Rents at Manhattan’s best offices had their biggest drop in more than three years as financial firms postponed making decisions on space until after today’s election, CompStak Inc. said.
Rents for “Class A” space in the the largest and most expensive U.S. office market dropped 7.1 percent in the third quarter from the previous three months, according to the New York-based leasing-data provider. It was the biggest decline since the months following the credit crash, which led to rent cuts in late 2008 and early 2009, CompStak said in a report.
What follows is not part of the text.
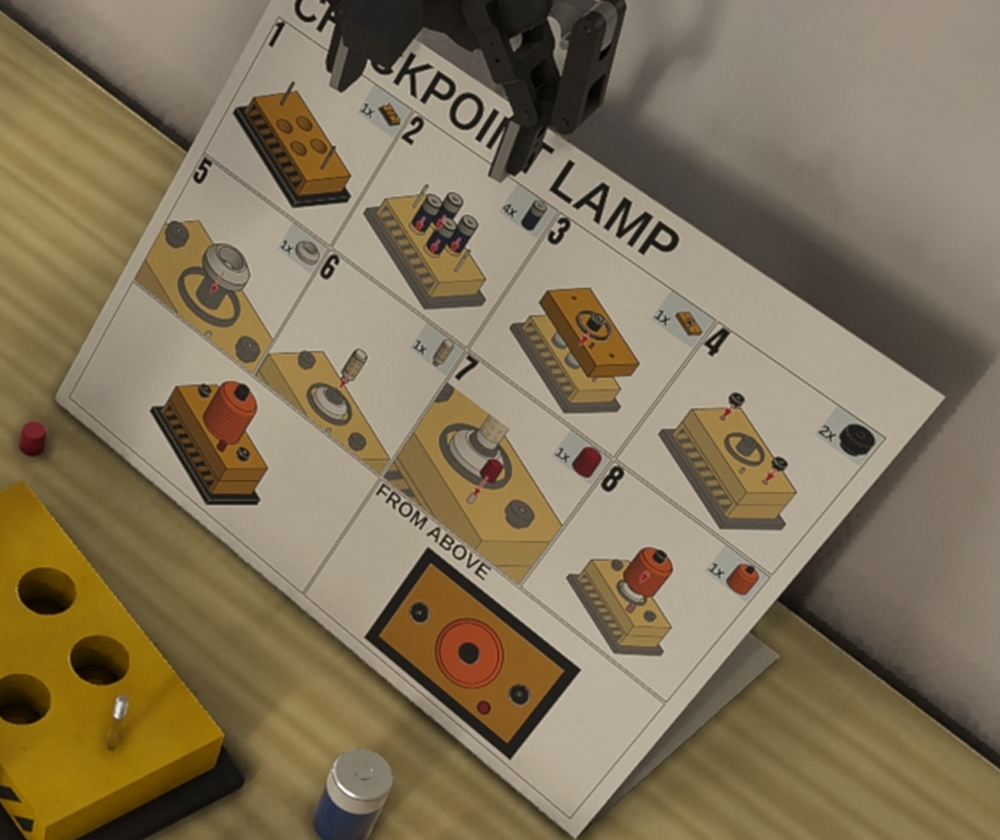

“A lot of financial institutions are leery about making decisions in advance of the presidential election, and also some general unease about the economic climate,” said Michael Mandel, Compstak’s co-founder and chief executive officer.
Class A rents in Manhattan fell to an average of $58.42 a square foot as of Sept. 30 from $62.88 at the end of the second quarter, CompStak said. Unlike reports issued by brokerages, CompStak tracks rents agreed to, including the impact of such concessions as free months, rather than what landlords are seeking.
The report shows that the financial industry, the traditional driver of New York City office rents, is giving way to technology, media and advertising firms. Those firms tend to steer clear of midtown Manhattan’s skyscrapers, preferring the older, low-rise buildings of midtown south, the area roughly between 34th and Canal streets, Mandel said.
Agreements signed by such firms helped push rents for all types of Manhattan office space up 1.2 percent to $49.64 a square foot, CompStak said. Midtown south office rents rose 6.7 percent to $47.98, the sixth consecutive increase. Class B space, generally found in older buildings with less expensive finishes, rose 6.8 percent to $40.12 a square foot.
“The midtown south upturn and the increase in Class B space in general has been enough to offset the significant decline in Class A space,” Mandel said. “It’s been a meaningful trend which has really helped to stabilize the office market in Manhattan.”